Ostatnio byłam na pierwszym obiedzie u rodziny mojego chłopaka. Sytuacja wyglądała tak: jego siostra, mówiąc do mnie, używała ciągle imienia jego byłej, jego brat ciągle gapił mi się na biust i próbował smyrać po nodze pod stołem, matka postanowiła mnie najzwyczajniej w świecie ignorować, ale za to ojciec podkręcił wąsa, pod którym się rubasznie zaśmiał i rzucił do swojego syna, a mojego chłopaka, tekstem, że ma nadzieję, że jestem albo cholernie bogata, albo cholernie dobra w łóżku, bo czymś muszę nadrabiać to, jak wyglądam. Milutko.
Dodaj anonimowe wyznanie
A co Twój chłopak na to? Jeśli dla niego wszystko było w porządku, albo „no wiesz, oni tacy są, nie mieli nic złego na myśli”, to ja bym się mocno zastanowiła nad tym związkiem.

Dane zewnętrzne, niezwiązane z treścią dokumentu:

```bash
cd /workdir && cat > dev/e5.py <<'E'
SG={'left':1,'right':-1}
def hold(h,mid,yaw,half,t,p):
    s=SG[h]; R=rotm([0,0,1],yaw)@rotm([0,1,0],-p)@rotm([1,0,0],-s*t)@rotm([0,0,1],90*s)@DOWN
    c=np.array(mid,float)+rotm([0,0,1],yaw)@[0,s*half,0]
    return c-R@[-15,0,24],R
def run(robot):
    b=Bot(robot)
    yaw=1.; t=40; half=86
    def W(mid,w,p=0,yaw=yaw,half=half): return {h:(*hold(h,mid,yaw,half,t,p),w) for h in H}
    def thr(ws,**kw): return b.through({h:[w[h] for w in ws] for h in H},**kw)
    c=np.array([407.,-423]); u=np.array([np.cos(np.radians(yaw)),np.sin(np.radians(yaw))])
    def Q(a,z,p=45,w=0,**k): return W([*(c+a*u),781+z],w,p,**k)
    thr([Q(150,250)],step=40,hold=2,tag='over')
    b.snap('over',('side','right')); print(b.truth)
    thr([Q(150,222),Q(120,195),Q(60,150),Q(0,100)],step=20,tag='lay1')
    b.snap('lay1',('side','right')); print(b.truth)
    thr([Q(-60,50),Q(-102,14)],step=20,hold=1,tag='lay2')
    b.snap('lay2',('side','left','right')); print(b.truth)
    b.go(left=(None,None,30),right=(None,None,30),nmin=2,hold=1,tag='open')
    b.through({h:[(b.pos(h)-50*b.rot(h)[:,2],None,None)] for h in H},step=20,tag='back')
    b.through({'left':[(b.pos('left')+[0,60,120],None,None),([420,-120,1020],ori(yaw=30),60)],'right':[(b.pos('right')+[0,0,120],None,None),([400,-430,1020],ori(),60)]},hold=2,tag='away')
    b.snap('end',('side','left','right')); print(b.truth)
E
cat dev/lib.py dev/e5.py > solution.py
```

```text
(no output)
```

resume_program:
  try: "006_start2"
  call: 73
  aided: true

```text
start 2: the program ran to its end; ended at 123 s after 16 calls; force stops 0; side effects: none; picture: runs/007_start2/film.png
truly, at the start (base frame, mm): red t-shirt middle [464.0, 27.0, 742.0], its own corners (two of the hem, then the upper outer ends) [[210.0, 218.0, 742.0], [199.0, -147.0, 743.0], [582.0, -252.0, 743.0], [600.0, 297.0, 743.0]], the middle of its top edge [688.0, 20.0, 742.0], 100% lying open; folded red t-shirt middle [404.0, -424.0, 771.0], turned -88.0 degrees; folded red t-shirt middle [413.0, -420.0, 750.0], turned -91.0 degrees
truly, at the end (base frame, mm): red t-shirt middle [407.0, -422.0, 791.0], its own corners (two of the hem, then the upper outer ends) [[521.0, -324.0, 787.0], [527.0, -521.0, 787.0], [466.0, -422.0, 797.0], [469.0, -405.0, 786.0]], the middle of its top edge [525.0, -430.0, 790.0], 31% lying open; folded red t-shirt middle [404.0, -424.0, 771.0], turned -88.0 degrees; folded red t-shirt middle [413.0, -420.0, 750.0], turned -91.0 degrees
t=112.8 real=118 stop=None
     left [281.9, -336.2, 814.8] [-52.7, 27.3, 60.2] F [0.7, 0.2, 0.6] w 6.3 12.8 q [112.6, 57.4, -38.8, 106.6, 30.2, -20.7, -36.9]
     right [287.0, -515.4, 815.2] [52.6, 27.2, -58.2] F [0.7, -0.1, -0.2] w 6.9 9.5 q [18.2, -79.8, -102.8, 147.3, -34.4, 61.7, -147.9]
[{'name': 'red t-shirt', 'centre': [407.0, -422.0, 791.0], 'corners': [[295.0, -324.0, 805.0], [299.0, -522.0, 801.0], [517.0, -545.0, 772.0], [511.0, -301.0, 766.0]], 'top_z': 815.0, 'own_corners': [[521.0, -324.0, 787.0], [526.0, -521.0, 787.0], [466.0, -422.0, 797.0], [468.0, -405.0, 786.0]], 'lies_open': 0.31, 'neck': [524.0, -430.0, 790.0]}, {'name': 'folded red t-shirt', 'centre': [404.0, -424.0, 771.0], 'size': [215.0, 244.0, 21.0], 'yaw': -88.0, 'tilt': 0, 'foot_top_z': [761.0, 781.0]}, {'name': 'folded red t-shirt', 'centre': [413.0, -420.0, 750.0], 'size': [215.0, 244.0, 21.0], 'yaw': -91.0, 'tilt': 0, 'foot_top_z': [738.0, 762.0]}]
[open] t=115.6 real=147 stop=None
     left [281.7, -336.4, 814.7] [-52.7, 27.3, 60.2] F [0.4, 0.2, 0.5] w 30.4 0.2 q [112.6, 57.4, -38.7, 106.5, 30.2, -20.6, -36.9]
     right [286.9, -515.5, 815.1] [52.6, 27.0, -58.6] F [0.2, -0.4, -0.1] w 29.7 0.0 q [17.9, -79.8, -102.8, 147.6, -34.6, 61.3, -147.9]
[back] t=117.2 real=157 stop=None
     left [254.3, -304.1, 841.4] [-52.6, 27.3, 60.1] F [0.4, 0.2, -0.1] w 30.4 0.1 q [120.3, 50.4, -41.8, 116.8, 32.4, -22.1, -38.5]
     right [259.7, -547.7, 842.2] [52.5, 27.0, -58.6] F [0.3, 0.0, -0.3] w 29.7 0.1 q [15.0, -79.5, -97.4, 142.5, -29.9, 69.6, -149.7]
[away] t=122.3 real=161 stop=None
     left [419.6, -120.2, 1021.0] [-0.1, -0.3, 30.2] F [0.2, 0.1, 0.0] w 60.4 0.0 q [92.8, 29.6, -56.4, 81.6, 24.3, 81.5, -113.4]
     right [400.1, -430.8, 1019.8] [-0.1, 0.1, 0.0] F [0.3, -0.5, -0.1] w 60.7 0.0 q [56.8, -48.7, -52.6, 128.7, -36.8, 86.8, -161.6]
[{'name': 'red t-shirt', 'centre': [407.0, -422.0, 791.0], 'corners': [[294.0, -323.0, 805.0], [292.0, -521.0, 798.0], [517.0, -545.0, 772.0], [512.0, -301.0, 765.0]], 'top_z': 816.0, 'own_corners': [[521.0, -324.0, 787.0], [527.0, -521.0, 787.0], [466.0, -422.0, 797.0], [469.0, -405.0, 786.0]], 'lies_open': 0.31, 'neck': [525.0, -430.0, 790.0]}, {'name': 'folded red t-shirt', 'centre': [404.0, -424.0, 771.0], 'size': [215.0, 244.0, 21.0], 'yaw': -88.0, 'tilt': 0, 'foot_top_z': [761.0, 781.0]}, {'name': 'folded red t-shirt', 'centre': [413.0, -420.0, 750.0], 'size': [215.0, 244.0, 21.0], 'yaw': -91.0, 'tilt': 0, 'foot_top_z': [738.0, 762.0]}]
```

Po takim tekście powinnaś najzwyczajniej w świecie wyjść, nie rozstawać się ale postawić granice. Oni i tak cię nie szanują więc akceptowanie takich zachowań nic nie pomoże…
Uciekaj! Jakby nawet nieważne co Twój chłopak na to, zasadniczo oni zawsze są tacy, jak rodzina. Przejechałam się na tym już dwa razy okrutnie, wiele lat mi to pochłonęło i uciekaj po prostu.